“This is the greatest day of my LIFE!”

As shouted by a little boy as he burst through the gates and hurtled toward the pool, which opened for the season on Saturday.

Our subdivision has two pools.  We usually go to the one that is farther away because it is almost always less crowded and, despite the absence of an actual baby pool, it is more child-friendly.

While I enjoy going to the pool to catch a few rays (in my new not-a-mom-suit) and watch the girls wear themselves out, I also like to play games there.

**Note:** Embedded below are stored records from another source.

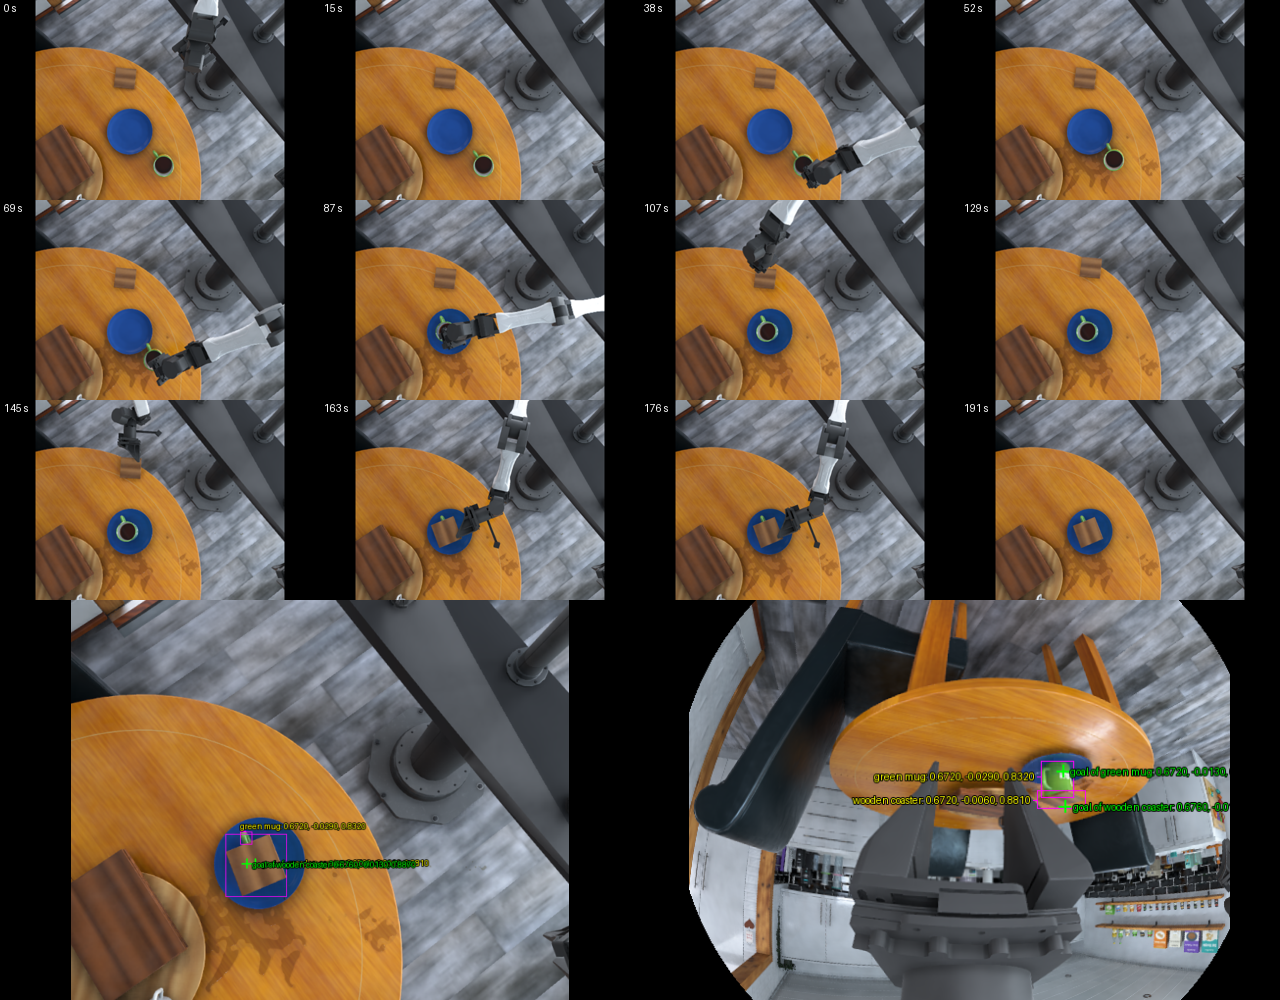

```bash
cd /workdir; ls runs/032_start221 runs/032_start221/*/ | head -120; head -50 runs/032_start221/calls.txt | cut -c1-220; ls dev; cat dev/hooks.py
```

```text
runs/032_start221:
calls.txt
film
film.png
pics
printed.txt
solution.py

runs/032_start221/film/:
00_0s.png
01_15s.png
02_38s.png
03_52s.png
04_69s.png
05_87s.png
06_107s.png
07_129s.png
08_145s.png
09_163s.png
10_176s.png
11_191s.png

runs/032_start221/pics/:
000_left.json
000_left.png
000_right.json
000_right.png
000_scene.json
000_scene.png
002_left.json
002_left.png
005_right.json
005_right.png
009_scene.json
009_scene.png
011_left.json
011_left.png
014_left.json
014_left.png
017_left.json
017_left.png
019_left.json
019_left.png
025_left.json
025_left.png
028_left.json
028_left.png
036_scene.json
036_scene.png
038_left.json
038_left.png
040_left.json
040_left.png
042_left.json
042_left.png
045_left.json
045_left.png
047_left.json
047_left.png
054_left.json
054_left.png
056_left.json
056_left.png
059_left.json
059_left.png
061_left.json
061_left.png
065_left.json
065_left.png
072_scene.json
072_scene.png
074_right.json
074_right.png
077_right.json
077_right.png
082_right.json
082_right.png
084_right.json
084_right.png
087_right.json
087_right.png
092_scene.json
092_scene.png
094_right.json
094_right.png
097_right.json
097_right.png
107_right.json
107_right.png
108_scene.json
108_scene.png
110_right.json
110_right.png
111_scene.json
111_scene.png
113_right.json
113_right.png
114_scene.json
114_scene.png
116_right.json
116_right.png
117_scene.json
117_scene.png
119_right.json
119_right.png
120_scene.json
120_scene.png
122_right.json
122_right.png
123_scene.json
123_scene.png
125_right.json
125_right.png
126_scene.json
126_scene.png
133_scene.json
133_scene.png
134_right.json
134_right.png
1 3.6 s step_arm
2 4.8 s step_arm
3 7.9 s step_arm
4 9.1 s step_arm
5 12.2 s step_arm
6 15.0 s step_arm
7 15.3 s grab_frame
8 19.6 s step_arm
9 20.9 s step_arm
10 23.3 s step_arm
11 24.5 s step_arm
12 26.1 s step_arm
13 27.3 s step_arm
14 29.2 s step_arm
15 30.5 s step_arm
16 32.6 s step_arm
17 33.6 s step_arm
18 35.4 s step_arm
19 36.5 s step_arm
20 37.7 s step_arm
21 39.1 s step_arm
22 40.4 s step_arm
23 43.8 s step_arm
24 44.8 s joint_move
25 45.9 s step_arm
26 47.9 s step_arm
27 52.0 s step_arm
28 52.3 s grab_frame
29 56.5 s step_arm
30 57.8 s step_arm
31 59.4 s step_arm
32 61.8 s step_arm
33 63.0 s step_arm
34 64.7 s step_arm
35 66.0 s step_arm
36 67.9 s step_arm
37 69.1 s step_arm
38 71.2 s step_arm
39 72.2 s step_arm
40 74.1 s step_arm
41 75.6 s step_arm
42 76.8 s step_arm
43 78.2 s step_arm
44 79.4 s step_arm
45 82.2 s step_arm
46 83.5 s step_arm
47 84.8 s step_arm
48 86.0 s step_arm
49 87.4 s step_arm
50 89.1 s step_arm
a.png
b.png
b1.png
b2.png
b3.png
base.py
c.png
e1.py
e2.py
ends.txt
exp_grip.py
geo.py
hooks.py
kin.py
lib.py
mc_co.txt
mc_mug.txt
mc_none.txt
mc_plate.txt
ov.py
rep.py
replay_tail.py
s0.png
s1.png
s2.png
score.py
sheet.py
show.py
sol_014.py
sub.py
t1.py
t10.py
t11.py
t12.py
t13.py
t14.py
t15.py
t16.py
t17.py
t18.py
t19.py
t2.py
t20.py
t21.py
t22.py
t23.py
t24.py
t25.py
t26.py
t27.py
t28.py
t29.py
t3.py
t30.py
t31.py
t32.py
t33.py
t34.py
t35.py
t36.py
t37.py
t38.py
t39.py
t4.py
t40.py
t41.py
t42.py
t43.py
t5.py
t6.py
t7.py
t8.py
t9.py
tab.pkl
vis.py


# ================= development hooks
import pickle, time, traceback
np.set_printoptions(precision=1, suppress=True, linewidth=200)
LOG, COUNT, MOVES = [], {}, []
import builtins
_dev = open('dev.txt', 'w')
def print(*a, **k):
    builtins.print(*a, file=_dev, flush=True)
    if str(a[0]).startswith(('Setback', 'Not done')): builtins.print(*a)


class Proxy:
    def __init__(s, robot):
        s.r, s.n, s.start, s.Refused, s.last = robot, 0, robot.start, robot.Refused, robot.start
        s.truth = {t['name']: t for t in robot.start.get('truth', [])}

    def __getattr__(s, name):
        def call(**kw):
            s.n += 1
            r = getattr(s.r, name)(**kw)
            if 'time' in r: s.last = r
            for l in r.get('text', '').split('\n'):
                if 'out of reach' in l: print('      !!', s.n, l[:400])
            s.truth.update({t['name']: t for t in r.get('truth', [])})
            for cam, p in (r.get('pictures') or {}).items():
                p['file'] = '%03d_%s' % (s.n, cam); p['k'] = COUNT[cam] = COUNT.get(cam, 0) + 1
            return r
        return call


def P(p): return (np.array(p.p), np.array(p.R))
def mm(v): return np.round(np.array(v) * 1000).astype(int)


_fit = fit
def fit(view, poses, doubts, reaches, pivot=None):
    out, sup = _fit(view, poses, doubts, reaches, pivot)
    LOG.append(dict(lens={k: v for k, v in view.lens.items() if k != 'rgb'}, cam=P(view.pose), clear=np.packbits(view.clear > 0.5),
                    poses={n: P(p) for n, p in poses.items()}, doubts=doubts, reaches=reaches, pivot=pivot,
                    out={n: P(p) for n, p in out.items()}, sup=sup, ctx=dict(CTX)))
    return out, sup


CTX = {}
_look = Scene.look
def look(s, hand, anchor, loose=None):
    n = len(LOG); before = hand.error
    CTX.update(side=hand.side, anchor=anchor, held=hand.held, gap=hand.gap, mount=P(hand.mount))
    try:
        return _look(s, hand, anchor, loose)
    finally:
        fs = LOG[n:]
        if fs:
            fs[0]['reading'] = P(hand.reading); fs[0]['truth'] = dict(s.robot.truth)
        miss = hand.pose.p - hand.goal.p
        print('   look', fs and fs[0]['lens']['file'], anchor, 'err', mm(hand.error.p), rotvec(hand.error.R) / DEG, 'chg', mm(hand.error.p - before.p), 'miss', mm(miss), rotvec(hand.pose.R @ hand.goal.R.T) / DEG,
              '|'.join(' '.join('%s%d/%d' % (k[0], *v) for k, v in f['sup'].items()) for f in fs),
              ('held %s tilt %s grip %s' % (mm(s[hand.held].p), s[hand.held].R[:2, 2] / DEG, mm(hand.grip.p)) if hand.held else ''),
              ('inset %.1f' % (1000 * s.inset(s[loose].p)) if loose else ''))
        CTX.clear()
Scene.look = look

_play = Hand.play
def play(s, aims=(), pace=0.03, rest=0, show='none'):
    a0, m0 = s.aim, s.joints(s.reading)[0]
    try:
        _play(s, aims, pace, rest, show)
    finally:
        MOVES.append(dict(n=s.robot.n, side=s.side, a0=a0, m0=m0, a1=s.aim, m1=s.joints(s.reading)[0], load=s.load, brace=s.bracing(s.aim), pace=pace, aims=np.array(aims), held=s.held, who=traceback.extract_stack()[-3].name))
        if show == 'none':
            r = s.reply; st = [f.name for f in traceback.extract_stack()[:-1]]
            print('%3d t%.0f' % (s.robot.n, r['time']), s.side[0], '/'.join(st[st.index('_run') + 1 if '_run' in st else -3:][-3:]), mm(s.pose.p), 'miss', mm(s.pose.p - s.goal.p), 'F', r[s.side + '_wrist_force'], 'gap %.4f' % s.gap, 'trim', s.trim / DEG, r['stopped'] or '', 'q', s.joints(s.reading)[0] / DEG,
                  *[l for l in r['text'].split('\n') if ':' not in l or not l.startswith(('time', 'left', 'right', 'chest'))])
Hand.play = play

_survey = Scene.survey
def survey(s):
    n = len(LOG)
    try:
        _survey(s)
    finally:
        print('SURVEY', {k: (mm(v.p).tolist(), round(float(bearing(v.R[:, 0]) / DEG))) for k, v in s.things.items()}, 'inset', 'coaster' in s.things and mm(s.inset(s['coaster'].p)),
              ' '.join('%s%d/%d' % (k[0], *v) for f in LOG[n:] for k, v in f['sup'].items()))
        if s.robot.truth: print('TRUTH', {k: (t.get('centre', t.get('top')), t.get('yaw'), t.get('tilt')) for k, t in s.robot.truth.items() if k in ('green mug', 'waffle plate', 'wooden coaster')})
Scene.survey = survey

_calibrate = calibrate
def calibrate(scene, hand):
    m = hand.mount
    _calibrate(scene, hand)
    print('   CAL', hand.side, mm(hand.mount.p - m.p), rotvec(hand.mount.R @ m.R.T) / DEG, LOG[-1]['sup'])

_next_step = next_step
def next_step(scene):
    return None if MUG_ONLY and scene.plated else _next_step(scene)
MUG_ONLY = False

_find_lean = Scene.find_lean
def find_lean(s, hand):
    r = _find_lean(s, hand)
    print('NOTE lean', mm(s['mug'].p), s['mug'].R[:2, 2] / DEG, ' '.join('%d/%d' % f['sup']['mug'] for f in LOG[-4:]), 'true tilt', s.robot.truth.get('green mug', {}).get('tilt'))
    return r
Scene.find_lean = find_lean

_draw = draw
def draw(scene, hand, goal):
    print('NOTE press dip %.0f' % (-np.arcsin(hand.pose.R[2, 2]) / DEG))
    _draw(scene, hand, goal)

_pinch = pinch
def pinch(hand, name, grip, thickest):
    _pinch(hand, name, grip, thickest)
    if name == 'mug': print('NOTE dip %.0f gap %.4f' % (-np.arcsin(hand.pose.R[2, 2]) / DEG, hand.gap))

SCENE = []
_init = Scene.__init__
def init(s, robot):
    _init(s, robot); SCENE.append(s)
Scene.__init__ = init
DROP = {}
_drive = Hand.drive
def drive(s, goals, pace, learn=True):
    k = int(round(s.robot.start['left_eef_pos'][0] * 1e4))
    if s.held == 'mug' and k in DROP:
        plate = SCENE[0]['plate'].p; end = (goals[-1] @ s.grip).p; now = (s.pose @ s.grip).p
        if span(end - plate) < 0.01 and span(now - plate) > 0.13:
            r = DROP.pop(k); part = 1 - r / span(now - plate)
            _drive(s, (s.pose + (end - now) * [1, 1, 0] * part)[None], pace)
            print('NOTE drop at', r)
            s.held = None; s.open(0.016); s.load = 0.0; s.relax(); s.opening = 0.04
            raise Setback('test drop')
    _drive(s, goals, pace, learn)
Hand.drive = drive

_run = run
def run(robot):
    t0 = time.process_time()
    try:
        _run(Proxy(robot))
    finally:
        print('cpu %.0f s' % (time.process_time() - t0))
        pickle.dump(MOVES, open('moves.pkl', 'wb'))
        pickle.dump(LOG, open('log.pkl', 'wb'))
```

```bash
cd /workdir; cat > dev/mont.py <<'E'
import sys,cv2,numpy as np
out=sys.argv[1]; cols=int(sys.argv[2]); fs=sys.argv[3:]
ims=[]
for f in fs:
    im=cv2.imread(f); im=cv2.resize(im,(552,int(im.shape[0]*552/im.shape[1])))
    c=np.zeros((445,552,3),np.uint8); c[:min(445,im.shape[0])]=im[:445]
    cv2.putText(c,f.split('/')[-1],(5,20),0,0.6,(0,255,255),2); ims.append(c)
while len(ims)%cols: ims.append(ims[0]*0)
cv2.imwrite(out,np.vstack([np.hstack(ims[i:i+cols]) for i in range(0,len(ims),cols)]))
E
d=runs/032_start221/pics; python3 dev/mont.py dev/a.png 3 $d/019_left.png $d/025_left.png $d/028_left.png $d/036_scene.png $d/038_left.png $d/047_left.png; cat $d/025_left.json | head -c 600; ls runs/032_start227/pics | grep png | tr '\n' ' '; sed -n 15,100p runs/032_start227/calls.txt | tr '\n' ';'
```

Game #1 – Spot the fake ta-tas

I’m not bashing the owners of the fake ta-tas – I’m all for doing what makes you happy - but I have to wonder if they realize that the rest of us can spot them so easily.  When your middle-aged silicone boobs threaten to escape the confines of your suit – because you did NOT buy a sensible suit that provides adequate coverage – the jig is up.

Game #2 – Count the empty threats

“Get out of the water, sweetie.  It’s adult swim.  Okay?”…”C’mon sweetie.  It’s time to get out.”…”If you don’t get out right now, we’ll have to go home.  Okay?”…”Did you hear the lifeguard?  He’s telling you to get out.”…”It’s time to get out now.  Do you want to go home?”

Repeat until adult swim is over and the point is now moot.

Game #3 – Bring incendiary reading material and watch people notice.  Enjoy their reactions.

No, I’m not talking about Maxim or Playgirl.  I’m talking about this.

If only they had wireless at the pool.  Then I could start liveblogging the action.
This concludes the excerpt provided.